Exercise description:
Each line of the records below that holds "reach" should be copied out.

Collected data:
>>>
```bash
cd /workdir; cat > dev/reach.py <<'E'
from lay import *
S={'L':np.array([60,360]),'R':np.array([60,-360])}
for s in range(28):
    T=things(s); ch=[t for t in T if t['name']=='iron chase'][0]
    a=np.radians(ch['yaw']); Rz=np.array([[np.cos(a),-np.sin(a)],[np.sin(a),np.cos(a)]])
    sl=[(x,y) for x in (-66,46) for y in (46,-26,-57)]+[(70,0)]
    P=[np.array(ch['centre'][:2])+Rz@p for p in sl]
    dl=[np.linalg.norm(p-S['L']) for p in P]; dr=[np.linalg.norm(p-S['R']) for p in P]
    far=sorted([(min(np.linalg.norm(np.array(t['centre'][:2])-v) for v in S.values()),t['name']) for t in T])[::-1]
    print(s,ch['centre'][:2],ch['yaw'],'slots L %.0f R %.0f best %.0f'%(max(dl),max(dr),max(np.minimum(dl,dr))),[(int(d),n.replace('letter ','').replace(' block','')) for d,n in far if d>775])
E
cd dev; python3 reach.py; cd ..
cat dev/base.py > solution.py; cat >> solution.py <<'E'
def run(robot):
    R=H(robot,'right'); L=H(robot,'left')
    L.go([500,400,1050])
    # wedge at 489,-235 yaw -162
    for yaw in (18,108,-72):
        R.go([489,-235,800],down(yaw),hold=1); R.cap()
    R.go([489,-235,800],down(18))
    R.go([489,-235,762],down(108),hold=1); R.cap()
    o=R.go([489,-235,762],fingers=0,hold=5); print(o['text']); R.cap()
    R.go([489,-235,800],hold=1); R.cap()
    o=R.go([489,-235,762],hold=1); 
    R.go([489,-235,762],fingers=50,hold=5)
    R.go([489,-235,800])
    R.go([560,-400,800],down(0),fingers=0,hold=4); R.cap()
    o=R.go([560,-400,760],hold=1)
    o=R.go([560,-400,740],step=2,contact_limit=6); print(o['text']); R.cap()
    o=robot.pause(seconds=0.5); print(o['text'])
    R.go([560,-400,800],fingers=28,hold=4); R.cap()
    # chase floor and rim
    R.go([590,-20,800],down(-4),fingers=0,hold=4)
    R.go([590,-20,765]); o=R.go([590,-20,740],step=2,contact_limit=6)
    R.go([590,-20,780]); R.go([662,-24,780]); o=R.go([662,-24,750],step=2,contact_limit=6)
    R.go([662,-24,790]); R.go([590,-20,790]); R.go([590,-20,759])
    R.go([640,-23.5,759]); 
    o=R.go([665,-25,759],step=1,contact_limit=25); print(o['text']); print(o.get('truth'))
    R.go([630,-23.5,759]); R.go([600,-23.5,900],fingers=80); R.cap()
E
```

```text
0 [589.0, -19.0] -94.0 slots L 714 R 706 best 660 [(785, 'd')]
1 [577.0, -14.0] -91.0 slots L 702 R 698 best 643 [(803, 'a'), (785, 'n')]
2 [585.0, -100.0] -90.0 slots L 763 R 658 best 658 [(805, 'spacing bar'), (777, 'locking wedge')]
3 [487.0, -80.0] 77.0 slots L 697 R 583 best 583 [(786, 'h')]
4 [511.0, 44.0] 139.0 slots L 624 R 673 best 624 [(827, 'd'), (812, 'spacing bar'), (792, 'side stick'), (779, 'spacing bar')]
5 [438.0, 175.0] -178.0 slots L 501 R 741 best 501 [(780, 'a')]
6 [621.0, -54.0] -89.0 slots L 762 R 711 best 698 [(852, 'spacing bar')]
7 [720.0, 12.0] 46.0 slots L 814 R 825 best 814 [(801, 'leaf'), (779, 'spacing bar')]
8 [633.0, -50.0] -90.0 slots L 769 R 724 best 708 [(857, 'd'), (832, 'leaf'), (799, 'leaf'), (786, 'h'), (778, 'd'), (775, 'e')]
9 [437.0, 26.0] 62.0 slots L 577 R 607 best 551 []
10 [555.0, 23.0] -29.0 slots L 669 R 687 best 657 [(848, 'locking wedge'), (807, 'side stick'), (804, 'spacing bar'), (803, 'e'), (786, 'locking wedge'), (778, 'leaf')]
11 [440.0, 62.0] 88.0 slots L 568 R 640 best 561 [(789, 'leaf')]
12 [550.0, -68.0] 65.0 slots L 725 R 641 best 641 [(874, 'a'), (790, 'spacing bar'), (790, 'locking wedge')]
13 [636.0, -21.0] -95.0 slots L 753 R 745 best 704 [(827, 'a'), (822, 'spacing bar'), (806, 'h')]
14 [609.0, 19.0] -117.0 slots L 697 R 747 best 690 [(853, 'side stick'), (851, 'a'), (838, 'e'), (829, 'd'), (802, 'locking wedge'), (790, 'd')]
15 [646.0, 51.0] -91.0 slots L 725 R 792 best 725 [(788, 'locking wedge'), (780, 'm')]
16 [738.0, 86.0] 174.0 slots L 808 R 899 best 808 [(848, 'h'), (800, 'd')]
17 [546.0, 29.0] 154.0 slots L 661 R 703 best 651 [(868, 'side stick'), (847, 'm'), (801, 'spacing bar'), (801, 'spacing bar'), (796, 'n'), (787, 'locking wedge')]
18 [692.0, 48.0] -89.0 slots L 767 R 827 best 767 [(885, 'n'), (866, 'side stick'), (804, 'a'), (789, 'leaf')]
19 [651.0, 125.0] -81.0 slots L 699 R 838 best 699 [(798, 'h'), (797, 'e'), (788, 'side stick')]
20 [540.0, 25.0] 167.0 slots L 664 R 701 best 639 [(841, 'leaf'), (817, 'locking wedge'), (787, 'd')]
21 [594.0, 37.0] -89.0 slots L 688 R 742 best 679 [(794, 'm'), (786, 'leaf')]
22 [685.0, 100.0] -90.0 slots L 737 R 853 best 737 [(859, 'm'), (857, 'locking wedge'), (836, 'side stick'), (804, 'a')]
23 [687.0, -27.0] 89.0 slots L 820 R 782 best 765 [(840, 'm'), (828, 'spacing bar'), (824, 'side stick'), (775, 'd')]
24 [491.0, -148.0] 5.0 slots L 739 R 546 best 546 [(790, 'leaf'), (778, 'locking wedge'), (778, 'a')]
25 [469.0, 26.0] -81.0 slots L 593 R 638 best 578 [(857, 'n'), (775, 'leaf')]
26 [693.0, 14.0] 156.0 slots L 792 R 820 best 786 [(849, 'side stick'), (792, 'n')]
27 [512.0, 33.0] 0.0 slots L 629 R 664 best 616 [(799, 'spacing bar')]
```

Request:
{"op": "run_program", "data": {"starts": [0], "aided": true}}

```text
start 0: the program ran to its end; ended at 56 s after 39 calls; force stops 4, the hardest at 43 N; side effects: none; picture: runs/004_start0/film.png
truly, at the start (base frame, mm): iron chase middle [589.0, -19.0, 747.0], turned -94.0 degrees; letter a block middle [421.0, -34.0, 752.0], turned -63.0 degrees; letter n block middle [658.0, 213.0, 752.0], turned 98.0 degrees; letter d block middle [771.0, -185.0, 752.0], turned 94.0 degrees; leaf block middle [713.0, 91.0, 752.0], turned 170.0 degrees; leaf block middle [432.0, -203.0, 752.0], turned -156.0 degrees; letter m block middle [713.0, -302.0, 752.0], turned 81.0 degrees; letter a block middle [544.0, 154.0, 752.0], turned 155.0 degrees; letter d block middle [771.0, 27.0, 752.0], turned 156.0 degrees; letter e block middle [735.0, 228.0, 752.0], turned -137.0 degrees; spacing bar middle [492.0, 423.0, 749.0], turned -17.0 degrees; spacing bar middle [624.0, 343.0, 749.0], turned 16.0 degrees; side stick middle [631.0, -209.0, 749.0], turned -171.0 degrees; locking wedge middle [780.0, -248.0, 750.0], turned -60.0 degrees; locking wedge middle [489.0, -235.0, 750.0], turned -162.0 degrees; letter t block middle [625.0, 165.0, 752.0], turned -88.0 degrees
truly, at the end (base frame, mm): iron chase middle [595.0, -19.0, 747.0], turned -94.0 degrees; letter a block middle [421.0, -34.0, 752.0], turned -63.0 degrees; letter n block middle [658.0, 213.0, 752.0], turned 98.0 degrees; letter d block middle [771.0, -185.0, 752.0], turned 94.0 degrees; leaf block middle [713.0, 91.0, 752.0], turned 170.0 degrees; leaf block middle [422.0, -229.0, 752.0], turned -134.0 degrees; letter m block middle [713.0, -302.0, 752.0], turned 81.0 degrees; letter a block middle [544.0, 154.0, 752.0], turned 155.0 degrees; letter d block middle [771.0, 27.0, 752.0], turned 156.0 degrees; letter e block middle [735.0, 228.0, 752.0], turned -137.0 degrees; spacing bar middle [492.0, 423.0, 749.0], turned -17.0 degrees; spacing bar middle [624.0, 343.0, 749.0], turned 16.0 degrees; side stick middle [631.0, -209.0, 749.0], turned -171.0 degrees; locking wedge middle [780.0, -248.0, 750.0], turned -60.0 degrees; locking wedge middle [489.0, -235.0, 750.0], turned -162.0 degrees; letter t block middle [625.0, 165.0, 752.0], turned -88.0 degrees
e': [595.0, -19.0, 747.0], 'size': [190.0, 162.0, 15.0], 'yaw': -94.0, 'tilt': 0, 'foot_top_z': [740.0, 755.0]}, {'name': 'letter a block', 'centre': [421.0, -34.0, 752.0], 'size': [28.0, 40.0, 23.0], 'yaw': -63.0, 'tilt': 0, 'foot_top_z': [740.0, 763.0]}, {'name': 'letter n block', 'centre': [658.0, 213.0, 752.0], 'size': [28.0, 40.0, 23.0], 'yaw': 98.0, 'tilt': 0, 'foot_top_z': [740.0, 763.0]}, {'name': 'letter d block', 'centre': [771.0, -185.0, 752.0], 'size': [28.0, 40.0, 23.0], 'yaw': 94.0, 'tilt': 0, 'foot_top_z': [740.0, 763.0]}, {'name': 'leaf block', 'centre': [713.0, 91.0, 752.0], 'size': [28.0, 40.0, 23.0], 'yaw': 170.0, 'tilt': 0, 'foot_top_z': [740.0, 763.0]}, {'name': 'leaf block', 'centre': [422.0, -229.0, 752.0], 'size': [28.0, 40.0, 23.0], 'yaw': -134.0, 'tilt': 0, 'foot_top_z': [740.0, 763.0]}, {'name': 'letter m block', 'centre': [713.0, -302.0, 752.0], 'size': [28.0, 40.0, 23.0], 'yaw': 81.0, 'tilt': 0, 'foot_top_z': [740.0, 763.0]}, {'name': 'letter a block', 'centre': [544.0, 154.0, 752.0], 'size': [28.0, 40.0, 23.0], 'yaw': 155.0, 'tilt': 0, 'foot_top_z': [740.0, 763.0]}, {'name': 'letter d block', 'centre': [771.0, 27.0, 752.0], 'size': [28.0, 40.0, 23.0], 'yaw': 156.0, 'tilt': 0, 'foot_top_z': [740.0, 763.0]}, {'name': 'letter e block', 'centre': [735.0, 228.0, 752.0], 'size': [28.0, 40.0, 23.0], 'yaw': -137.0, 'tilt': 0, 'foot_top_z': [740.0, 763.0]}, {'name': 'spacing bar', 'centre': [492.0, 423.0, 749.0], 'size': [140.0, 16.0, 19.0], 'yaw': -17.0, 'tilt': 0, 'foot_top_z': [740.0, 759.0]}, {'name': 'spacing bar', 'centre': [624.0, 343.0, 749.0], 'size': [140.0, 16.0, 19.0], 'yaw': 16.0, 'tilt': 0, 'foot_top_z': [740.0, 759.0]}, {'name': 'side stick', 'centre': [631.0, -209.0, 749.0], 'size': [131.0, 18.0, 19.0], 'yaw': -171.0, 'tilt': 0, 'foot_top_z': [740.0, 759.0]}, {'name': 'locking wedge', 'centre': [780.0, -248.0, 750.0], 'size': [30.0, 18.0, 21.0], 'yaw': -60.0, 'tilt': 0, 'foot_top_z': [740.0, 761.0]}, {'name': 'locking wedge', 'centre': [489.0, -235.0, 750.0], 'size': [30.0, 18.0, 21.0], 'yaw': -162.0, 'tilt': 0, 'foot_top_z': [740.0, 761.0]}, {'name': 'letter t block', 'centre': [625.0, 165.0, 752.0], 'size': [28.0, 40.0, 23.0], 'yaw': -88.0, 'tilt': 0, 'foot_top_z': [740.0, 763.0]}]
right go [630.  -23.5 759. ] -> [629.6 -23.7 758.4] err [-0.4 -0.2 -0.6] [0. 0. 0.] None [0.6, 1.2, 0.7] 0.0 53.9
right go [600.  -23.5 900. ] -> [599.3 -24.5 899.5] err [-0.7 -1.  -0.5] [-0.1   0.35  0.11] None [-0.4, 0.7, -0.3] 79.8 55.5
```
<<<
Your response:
cd /workdir; cat > dev/reach.py <<'E'
cd dev; python3 reach.py; cd ..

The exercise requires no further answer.